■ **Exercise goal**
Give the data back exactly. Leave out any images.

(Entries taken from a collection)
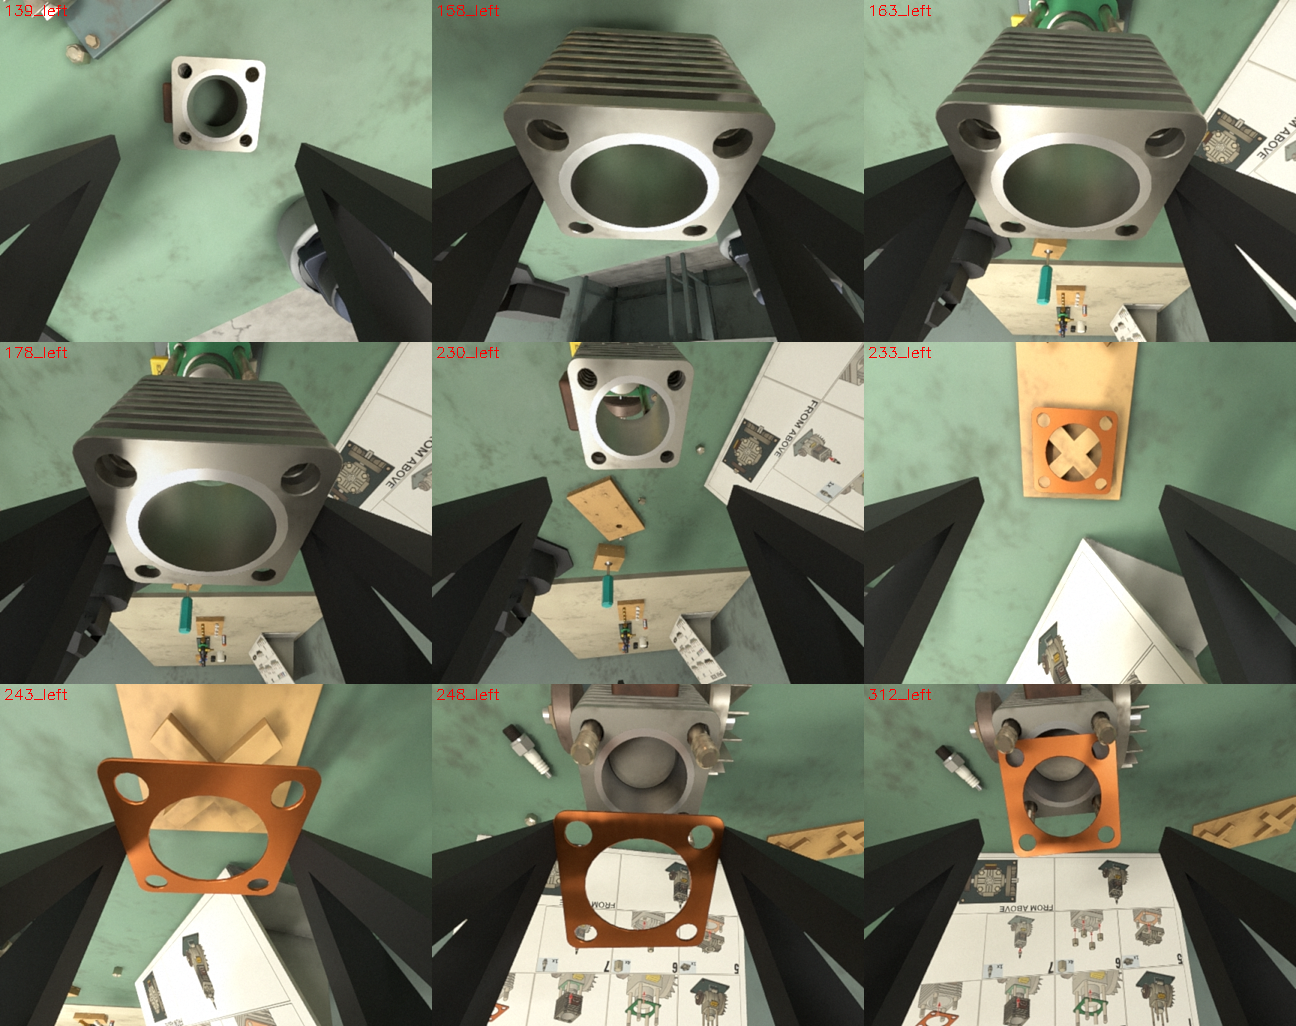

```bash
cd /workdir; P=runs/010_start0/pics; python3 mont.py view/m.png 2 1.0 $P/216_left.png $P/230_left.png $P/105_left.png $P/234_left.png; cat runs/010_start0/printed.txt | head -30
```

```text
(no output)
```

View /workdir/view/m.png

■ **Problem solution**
```bash
cd /workdir; P=runs/010_start0/pics; python3 mont.py view/m.png 2 1.0 $P/216_left.png $P/230_left.png $P/105_left.png $P/234_left.png; cat runs/010_start0/printed.txt | head -30
```

```text
(no output)
```

View /workdir/view/m.png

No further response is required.